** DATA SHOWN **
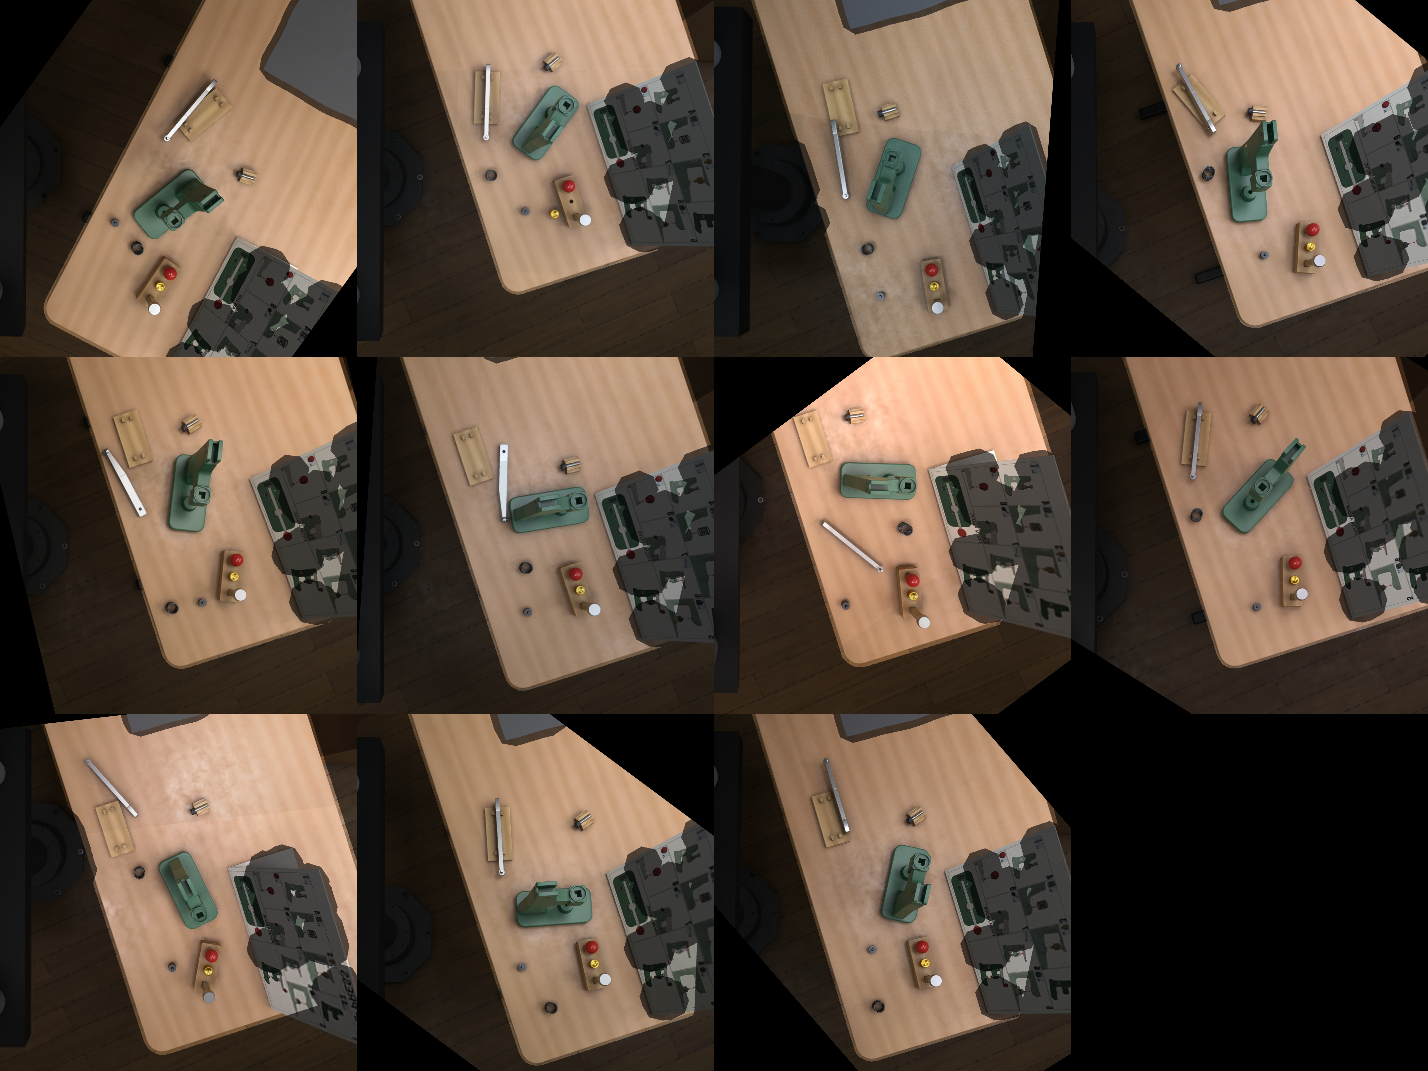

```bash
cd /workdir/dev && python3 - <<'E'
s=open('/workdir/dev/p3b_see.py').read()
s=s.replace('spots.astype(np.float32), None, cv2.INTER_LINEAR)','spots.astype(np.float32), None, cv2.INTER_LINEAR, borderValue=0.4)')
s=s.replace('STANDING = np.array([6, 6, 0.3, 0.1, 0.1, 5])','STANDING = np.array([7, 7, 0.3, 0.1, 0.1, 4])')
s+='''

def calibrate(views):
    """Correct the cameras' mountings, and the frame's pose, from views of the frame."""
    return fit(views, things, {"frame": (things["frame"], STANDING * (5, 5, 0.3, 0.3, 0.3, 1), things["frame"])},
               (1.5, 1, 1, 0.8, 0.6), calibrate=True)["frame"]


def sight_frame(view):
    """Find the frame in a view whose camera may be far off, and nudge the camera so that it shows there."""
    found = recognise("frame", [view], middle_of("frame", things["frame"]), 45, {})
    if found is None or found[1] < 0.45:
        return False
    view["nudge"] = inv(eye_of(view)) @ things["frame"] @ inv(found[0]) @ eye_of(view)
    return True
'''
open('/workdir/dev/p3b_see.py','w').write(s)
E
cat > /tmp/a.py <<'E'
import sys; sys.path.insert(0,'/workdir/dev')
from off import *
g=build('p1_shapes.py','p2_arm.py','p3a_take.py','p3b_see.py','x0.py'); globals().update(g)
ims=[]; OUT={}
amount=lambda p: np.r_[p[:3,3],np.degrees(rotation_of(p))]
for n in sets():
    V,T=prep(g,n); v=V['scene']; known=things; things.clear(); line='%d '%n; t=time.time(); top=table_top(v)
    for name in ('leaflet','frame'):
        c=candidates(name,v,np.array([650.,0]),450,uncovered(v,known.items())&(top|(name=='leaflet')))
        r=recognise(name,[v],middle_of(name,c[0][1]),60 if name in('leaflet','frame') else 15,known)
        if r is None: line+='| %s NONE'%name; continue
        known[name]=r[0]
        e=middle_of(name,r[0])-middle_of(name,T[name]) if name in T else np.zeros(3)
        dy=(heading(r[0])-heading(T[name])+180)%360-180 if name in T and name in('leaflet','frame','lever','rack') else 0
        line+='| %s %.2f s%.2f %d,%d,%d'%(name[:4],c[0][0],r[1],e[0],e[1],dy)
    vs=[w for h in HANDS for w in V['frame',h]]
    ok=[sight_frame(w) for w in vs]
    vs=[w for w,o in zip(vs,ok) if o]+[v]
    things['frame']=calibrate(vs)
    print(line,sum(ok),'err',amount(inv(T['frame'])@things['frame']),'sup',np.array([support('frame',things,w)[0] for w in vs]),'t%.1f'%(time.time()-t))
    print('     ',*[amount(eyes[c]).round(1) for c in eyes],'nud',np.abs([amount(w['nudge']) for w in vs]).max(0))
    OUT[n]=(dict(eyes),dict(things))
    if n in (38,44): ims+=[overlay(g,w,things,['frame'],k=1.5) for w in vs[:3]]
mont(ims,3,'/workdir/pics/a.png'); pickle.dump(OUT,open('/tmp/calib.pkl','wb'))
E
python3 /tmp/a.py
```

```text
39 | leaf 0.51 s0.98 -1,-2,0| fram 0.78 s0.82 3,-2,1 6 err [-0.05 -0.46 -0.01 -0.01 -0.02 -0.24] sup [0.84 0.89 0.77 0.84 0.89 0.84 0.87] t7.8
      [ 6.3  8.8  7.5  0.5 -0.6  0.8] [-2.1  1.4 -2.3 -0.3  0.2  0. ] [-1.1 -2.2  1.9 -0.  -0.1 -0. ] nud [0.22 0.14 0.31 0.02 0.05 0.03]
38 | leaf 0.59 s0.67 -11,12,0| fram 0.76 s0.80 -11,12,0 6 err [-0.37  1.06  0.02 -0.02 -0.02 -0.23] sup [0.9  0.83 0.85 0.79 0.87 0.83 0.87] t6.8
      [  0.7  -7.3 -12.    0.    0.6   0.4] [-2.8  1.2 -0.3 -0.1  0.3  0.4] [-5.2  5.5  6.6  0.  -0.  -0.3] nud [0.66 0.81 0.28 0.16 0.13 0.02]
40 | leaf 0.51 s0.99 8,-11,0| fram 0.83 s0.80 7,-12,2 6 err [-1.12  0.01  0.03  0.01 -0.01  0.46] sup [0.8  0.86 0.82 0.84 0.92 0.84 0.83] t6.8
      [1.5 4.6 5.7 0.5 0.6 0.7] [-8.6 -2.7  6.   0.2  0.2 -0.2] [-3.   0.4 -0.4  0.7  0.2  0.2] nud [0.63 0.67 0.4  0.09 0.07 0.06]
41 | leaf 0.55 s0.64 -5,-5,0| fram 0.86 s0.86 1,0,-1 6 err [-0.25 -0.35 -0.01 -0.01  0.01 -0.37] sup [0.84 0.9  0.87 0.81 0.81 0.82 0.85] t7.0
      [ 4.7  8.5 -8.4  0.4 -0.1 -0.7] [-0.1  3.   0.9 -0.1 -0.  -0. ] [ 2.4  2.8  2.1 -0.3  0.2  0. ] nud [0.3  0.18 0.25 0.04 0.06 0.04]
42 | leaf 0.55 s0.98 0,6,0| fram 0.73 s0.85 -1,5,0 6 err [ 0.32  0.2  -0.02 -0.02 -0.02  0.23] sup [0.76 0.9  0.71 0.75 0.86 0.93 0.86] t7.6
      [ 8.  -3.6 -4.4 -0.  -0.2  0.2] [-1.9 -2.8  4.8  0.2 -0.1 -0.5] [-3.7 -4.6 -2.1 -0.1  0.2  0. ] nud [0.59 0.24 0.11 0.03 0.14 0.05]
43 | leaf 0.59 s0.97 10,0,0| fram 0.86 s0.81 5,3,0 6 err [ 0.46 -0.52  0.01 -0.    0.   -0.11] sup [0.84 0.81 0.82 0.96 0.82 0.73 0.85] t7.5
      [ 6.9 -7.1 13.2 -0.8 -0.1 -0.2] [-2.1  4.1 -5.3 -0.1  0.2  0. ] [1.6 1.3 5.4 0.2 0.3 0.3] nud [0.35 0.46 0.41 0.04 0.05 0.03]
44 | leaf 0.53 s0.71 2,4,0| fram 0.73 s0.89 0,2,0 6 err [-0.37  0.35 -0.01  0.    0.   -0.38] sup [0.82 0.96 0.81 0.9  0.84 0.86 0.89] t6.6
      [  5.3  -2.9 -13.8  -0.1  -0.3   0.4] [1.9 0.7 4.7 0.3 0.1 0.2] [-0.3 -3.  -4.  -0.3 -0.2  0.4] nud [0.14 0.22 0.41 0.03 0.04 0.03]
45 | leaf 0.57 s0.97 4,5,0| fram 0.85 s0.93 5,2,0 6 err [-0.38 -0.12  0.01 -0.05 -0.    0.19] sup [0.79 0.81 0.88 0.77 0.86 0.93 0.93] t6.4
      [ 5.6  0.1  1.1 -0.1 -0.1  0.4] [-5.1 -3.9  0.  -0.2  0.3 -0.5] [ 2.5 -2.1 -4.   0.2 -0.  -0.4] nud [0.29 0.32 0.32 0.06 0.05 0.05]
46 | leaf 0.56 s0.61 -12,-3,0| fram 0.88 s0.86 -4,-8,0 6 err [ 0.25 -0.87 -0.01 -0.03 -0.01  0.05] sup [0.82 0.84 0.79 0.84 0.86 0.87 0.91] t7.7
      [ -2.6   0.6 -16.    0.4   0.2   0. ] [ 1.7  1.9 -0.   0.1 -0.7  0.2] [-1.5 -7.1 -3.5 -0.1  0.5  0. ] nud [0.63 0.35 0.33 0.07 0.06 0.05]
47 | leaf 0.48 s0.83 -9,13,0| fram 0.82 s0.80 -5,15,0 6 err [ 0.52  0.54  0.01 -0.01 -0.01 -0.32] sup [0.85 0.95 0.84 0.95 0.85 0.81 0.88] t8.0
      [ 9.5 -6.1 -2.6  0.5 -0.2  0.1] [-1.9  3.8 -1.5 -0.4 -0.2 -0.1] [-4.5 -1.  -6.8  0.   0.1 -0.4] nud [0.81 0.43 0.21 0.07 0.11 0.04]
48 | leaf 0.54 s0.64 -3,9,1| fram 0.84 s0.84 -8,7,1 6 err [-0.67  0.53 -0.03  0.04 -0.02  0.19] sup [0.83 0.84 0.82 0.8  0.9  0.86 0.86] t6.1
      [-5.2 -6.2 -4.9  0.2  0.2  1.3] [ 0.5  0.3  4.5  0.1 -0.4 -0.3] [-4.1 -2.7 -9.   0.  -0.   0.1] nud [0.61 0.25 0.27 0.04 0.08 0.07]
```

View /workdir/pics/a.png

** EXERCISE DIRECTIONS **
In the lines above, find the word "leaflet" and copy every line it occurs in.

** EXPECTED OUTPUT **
    for name in ('leaflet','frame'):
        c=candidates(name,v,np.array([650.,0]),450,uncovered(v,known.items())&(top|(name=='leaflet')))
        r=recognise(name,[v],middle_of(name,c[0][1]),60 if name in('leaflet','frame') else 15,known)
        dy=(heading(r[0])-heading(T[name])+180)%360-180 if name in T and name in('leaflet','frame','lever','rack') else 0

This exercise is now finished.